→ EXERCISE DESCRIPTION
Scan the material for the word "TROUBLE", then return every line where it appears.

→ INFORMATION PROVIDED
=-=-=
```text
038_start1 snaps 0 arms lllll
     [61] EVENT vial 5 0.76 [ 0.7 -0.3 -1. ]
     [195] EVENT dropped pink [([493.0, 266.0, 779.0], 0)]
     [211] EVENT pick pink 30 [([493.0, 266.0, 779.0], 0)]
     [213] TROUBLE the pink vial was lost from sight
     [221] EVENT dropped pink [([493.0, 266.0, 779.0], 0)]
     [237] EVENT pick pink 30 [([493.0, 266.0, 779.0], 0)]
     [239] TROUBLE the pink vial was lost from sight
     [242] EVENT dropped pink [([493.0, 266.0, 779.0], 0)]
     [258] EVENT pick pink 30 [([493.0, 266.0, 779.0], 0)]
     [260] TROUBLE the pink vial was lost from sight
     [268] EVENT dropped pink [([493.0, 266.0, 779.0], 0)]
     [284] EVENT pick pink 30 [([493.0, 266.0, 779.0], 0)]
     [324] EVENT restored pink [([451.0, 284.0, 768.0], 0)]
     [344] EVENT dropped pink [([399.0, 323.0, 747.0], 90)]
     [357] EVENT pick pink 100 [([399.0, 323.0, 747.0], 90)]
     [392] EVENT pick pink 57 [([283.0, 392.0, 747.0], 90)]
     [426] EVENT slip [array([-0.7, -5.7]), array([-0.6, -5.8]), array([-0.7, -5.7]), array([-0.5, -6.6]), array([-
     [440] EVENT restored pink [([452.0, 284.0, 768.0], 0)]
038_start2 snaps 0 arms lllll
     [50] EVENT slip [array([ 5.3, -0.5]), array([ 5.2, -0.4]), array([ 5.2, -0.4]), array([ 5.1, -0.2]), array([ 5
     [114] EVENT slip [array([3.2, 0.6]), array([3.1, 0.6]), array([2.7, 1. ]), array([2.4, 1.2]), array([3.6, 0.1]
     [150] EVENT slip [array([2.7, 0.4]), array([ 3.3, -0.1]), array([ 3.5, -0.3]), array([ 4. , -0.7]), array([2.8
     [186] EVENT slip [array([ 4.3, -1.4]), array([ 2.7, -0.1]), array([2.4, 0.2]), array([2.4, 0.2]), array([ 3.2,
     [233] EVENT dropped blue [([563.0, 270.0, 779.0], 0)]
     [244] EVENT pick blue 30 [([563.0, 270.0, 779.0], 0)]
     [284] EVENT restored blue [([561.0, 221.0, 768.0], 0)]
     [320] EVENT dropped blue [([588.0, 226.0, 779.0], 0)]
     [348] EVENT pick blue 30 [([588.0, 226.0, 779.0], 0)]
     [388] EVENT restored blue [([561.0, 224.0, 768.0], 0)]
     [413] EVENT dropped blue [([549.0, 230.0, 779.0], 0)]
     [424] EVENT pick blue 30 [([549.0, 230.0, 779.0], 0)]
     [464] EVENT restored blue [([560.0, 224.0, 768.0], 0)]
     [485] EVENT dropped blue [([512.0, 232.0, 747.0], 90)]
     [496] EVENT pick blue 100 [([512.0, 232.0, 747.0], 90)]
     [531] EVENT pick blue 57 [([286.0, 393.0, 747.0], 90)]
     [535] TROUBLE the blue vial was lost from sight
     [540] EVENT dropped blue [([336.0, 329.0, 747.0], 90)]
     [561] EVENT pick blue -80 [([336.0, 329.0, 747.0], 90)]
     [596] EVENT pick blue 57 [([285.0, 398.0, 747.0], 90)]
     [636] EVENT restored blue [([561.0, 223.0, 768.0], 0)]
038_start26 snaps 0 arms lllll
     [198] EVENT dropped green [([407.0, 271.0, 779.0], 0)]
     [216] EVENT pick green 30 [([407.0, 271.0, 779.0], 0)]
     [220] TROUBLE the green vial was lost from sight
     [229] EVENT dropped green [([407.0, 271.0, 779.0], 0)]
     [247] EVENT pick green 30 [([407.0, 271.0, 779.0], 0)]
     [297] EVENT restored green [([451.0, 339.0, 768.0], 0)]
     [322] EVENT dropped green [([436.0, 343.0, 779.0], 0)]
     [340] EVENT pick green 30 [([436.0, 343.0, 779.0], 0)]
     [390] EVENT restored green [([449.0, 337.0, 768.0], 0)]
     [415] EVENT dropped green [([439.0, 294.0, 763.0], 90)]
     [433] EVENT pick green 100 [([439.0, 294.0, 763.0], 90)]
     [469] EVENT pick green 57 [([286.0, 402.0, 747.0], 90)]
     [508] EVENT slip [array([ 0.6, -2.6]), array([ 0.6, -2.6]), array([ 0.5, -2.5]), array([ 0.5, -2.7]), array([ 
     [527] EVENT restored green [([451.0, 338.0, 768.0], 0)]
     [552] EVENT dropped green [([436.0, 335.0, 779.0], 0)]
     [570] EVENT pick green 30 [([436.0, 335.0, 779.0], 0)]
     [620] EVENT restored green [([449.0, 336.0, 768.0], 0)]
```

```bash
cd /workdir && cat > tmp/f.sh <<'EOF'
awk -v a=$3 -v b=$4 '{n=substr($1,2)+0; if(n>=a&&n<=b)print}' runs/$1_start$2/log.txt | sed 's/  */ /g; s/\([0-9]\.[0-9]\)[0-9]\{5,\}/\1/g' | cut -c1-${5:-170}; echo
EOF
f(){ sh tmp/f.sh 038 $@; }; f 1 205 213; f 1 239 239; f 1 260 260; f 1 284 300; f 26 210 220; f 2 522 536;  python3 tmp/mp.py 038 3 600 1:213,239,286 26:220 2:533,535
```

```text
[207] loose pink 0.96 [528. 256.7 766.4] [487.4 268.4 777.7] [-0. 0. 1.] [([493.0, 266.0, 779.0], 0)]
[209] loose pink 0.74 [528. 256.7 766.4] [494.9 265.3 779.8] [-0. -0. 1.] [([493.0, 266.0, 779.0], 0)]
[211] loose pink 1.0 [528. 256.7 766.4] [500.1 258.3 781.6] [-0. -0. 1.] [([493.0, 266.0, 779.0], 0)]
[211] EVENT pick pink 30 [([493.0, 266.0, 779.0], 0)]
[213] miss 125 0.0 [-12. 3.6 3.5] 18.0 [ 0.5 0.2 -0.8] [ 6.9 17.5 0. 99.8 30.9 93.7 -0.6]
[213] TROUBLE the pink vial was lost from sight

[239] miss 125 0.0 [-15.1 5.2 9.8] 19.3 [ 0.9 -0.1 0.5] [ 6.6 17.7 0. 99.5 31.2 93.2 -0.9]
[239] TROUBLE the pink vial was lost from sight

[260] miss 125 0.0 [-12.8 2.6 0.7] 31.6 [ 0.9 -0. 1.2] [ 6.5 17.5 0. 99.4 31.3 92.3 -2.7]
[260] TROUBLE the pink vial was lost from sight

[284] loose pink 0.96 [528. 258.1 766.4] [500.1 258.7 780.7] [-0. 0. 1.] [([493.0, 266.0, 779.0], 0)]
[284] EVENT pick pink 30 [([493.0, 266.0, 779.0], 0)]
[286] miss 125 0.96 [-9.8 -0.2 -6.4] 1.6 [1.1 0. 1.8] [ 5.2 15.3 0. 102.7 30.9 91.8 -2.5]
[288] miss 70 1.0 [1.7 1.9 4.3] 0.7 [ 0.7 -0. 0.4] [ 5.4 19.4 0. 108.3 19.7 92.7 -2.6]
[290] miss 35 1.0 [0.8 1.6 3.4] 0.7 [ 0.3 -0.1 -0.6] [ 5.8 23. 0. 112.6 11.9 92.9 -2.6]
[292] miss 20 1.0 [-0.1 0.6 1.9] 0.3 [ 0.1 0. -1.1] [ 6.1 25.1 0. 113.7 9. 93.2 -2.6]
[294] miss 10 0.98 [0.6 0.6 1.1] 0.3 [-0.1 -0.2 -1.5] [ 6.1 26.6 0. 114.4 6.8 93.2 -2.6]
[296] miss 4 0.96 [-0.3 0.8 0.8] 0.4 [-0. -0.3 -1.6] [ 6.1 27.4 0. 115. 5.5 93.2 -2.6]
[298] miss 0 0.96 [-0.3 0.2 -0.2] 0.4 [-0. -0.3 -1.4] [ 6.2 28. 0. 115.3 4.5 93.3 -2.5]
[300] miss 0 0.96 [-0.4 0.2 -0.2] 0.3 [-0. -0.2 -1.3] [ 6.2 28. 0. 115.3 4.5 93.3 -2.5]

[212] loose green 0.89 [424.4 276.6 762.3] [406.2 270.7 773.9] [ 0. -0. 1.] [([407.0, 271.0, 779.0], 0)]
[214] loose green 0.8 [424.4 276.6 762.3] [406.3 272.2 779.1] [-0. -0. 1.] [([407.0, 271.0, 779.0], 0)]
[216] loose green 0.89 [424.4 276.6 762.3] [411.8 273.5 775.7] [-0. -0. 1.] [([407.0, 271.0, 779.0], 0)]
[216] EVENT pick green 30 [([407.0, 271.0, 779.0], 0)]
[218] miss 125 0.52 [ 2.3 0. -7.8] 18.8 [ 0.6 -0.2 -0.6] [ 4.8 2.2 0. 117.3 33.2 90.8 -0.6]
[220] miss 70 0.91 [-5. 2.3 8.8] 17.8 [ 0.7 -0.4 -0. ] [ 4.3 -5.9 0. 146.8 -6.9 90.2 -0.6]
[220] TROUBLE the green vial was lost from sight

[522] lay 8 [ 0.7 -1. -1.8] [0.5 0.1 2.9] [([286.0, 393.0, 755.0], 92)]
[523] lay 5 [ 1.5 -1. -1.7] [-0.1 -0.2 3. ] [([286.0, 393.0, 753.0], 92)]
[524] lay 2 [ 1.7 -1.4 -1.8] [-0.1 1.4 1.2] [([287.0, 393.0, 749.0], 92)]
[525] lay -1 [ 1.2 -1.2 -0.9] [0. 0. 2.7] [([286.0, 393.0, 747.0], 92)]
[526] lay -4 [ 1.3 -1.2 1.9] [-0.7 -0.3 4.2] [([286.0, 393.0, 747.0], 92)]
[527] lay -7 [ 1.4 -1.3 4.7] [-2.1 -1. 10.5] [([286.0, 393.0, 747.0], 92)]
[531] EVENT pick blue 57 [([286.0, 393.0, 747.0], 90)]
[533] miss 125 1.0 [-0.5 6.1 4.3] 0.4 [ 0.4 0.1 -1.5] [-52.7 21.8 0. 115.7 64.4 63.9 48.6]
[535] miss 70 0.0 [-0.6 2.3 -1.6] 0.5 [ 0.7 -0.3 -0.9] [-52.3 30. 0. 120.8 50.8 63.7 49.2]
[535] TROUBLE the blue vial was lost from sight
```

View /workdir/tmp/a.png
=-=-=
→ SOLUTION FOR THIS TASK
     [213] TROUBLE the pink vial was lost from sight
     [239] TROUBLE the pink vial was lost from sight
     [260] TROUBLE the pink vial was lost from sight
     [535] TROUBLE the blue vial was lost from sight
     [220] TROUBLE the green vial was lost from sight
[213] TROUBLE the pink vial was lost from sight
[239] TROUBLE the pink vial was lost from sight
[260] TROUBLE the pink vial was lost from sight
[220] TROUBLE the green vial was lost from sight
[535] TROUBLE the blue vial was lost from sight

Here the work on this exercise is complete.